France / Société

Mais au fait, elle vient d'où, cette image des «chars russes place de la Concorde»?

Temps de lecture : 3 min

Ou comment un élément de langage de la campagne présidentielle de 1974 continue d'être cité dans le débat public quatre décennies plus tard.

Des manifestants autour d'un char soviétique à Prague, le 21 août 1968, lors de l'invasion de la Tchécoslovaquie | LIBOR HAJSKY / CTK / AFP.
Des manifestants autour d'un char soviétique à Prague, le 21 août 1968, lors de l'invasion de la Tchécoslovaquie | LIBOR HAJSKY / CTK / AFP.

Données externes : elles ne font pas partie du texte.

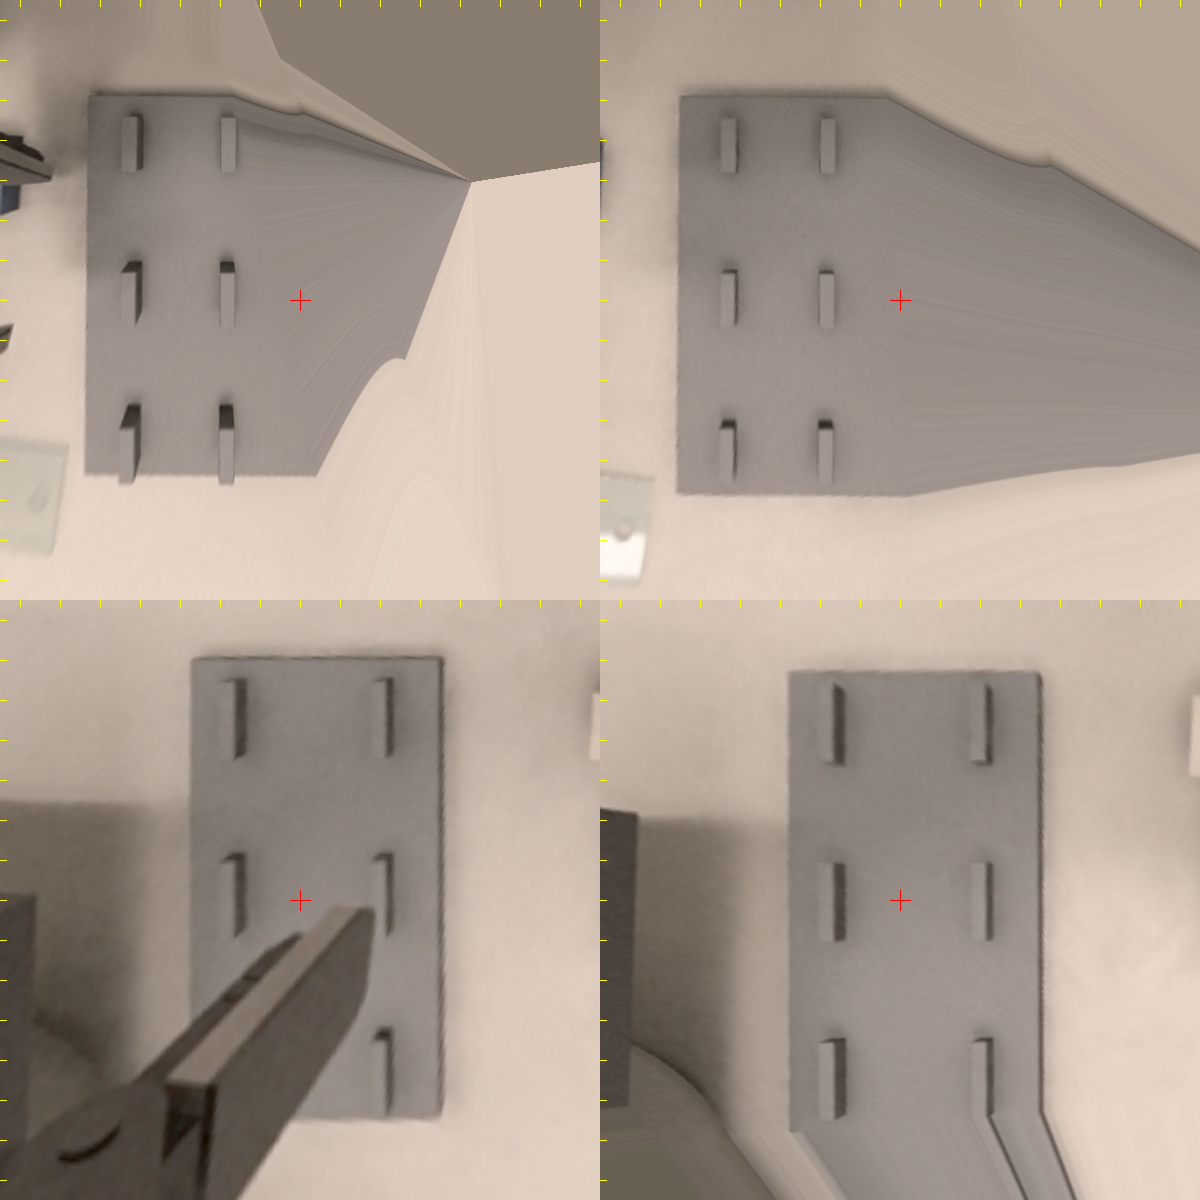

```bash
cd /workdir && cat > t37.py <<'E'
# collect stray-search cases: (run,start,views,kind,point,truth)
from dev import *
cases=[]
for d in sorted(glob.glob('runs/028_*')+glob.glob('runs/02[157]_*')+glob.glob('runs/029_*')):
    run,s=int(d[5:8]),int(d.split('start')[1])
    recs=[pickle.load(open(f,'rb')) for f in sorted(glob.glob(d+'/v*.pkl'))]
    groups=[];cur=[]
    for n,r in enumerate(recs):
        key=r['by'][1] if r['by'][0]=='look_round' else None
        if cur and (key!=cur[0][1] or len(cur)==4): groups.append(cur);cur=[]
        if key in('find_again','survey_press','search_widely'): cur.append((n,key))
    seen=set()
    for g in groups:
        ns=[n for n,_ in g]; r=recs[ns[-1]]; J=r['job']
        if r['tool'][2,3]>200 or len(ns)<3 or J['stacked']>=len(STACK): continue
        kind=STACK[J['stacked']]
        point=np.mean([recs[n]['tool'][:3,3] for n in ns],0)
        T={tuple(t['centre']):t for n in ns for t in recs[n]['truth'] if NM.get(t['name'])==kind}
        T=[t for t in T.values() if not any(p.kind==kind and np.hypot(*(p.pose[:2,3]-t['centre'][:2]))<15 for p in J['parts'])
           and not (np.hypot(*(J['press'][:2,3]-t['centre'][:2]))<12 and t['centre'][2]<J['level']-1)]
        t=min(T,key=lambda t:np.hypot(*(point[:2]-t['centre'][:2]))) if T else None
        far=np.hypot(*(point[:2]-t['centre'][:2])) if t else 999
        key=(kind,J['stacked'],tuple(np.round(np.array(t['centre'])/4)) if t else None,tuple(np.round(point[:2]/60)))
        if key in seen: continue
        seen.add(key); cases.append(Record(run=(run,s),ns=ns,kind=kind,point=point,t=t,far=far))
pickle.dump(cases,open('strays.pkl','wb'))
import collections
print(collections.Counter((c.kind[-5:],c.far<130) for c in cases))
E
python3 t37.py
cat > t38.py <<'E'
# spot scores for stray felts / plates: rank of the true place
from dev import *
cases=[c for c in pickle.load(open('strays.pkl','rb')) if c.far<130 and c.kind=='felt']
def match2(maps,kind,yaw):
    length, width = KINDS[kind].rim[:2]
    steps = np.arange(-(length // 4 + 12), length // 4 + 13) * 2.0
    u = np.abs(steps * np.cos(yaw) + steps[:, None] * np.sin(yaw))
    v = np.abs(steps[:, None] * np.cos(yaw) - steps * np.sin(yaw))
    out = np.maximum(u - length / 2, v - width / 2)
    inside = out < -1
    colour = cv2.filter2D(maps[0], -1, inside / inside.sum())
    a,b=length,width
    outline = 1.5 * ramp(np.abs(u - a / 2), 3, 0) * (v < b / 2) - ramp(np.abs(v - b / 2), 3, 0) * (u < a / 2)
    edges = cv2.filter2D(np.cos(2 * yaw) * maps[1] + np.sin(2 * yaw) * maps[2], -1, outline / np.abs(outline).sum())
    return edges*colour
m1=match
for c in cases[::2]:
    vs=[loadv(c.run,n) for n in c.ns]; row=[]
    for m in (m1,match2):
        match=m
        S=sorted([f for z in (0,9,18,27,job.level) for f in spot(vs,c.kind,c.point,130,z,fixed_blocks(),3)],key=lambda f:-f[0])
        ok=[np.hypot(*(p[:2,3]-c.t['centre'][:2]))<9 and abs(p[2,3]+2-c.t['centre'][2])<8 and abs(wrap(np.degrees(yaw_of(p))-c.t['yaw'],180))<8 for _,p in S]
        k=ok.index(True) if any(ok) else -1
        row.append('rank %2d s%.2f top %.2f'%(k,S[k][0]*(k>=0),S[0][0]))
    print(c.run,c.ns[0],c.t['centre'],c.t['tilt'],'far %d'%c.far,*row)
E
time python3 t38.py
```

Les chars russes sont de retour! Non, pas dans nos rues, mais dans les médias de gauche, qui réutilisent cette image pour s'étonner de la virulence des critiques contre Jean-Luc Mélenchon depuis sa montée dans les sondages. Sur France Inter, le présentateur Patrick Cohen s'amuse: «On n’est pas très loin de l’épouvantail de 81 des chars russes à la Concorde.» L'Humanité s'irrite: «Et voilà le spectre des “chars russes à la Concorde” agité par les marchés et le patronat». Même tonalité dans Libération: «Le Figaro consacre la “une” et trois pages à un programme selon lui inspiré de Chávez, Lénine et Robespierre? Rien de moins. Tant qu’à faire dans l’anachronisme, il n’y manque que les chars soviétiques place de la Concorde.» L'épisode a aussi été exhumé par Alexis Corbière, porte-parole du candidat «insoumis», qui s'insurge des attaques dont celui-ci est la cible: «C’était les mêmes qui expliquaient, en 1981, que les chars russes allaient défiler sur les Champs-Elysées».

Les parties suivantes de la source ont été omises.